For common purposes, where exact language is not needed, it is well enough to say that error, too, is generative, and must generate itself. But this is not correct, for error has no entity; then it has no activity, it does nothing; it is not of itself intelligible; then it has no predicates. Then it does not generate, neither does it generate itself. The apparent generation of error is the struggle of truth to eliminate it, and to stand alone; a thing which truth necessarily tends to do, for its unnatural union with falsehood can do nothing but perpetuate error, which lives by it as the ivy by the solid wall. Then this struggle is a wholesome action; as a fever is the effort of a body to throw off corrupt matter, and return to a healthy state.

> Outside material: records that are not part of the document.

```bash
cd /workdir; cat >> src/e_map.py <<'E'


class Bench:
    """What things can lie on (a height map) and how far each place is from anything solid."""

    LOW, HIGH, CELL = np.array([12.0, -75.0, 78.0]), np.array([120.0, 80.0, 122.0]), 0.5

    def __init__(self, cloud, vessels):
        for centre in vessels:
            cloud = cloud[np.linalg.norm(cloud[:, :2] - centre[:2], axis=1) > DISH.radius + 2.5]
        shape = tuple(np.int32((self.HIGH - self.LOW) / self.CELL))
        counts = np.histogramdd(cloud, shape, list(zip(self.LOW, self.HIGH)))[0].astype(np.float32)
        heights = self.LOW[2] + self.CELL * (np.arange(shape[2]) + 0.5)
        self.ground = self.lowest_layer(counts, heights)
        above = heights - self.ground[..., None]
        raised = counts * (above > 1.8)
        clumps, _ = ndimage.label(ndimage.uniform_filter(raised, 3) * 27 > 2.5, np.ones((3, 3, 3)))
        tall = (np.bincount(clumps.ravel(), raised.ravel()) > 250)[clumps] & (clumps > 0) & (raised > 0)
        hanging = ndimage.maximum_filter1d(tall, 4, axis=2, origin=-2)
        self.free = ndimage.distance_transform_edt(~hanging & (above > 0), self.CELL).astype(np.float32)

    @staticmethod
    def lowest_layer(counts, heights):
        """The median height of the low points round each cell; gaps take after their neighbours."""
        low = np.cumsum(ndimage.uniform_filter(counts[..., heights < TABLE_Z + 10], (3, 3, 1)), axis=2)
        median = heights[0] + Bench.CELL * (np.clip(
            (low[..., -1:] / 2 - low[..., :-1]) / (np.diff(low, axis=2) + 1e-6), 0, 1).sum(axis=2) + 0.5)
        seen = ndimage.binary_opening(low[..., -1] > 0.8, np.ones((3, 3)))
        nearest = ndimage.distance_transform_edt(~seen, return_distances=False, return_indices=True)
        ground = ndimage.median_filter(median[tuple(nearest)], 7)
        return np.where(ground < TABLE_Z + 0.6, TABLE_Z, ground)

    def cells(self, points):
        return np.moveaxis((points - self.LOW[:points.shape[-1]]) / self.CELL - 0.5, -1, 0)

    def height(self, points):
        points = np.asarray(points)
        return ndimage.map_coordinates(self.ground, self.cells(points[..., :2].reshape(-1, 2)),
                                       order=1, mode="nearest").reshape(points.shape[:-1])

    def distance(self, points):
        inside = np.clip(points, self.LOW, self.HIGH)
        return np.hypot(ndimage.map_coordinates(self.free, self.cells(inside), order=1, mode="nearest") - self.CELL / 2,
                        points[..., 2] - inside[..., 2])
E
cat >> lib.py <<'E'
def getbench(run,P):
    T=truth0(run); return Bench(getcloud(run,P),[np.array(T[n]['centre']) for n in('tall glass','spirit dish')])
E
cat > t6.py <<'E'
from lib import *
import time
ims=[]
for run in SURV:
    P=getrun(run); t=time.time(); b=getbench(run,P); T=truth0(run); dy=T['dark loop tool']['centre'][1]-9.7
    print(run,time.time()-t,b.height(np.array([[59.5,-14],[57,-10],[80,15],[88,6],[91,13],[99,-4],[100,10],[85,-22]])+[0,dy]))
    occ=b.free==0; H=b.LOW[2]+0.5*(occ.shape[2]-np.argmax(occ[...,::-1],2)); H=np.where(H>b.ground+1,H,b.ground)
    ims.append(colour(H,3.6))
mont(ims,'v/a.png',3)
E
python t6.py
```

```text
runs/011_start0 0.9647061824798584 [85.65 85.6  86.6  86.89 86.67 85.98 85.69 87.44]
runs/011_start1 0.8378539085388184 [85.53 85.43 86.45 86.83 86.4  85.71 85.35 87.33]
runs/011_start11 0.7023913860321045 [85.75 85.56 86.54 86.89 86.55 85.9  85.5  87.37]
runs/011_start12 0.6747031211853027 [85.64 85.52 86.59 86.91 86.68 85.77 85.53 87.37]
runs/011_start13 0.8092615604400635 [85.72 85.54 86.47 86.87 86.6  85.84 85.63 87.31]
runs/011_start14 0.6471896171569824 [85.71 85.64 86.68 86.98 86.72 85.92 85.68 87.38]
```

The heretical formula must present a portion of truth, and it may lead to Catholic truth in two ways,- the truth which is in it may be considered alone, or the whole formula may be pushed to its ultimate consequence. The first case is that of a man who takes the article of the Incarnation, for example, considers it closely, and concludes that no church but an infallible and Divinely appointed one has a right to propose such an article of belief. His difficulty, then, resolves itself into two questions of fact, namely, Is there such a Church? And if so, where is it? If he follows up the inquiry, and obeys the motions of grace, he becomes a Catholic at once.